Dopo l'arresto di un 23enne proseguono le indagini da parte dei carabinieri

 

Nella giornata di domenica un 23enne di Battipaglia era stato fermato dai carabinieri del nucleo operativo e radiomobile della locale compagnia - agli ordini del capitano Giuseppe Costa e del tenente Gianluca Giglio - in quanto ritenuto responsabile di un tentativo di estorsione (aggravata dal metodo mafioso) ai danni di un negozio sito nella città della piana del Sele, con successiva convalida del fermo in carcere emessa dal giudice per le indagini preliminari presso il tribunale di Salerno.

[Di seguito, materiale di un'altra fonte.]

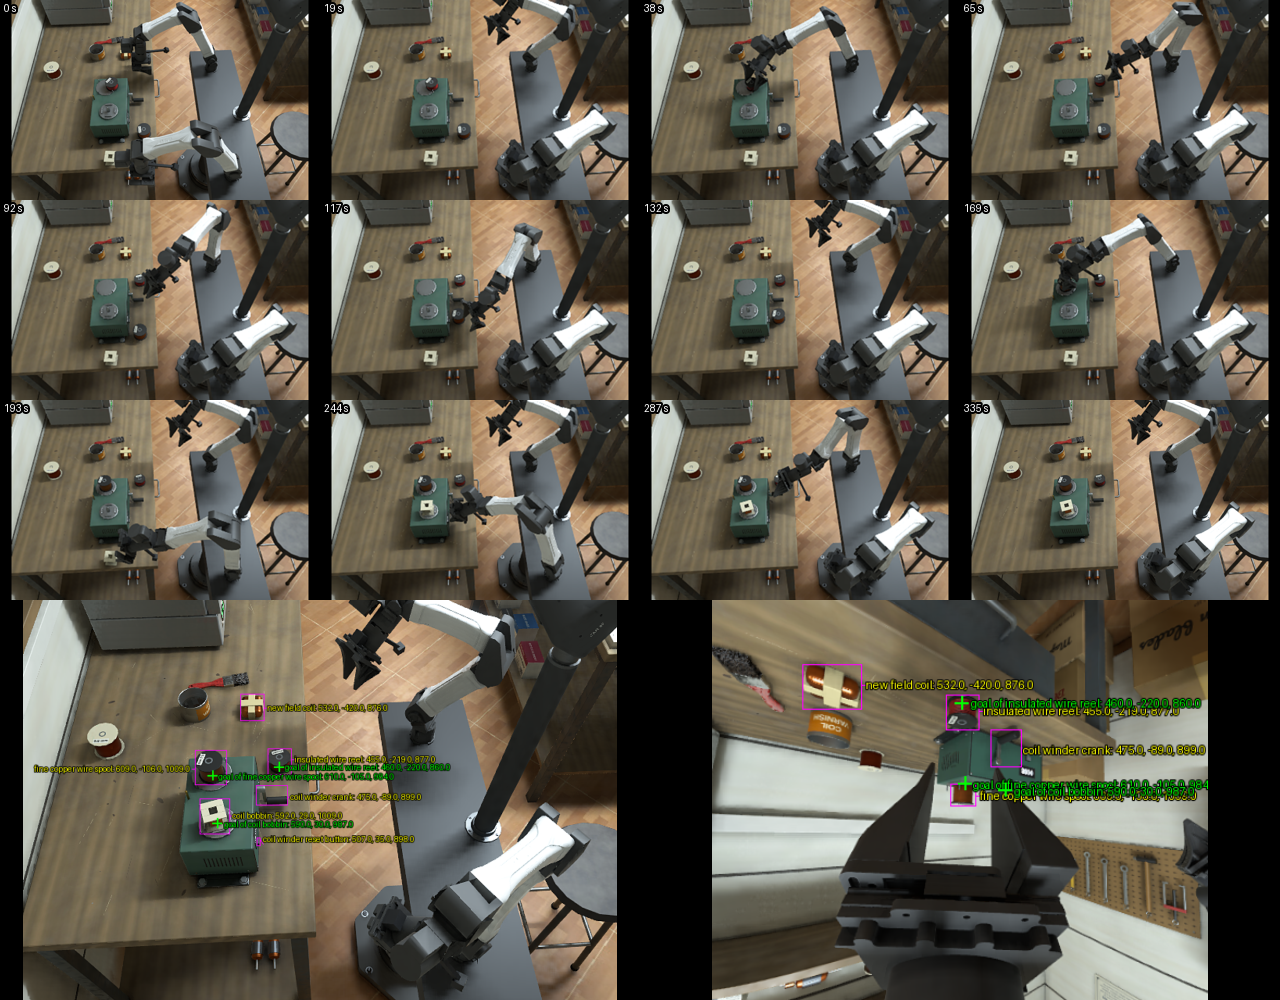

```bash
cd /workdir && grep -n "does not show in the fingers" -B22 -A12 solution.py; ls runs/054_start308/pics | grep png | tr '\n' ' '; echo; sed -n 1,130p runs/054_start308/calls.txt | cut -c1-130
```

Dopo alcuni giorni proseguono le indagini dei carabinieri allo scopo di fare terra bruciata attorno ai complici del 23enne: nella notte infatti i militari hanno effettuato una serie di perquisizioni con riscontri interessanti allo scopo delle indagini, che vengono coordinate dalla DDA della procura della Repubblica di Salerno. Gli approfondimenti investigativi dei carabinieri hanno portato ad evidenziare come al netto rifiuto del commerciante di pagare il pizzo di 5mila euro a lui imposto è seguito il danneggiamento delle serrande del negozio, ed ancora, il posizionamento della bottiglia incendiaria vicino alla serranda del negozio. Il messaggio era chiaro “se continui a non pagare abbiamo a disposizione la benzina”. Prosegue il lavoro dei carabinieri.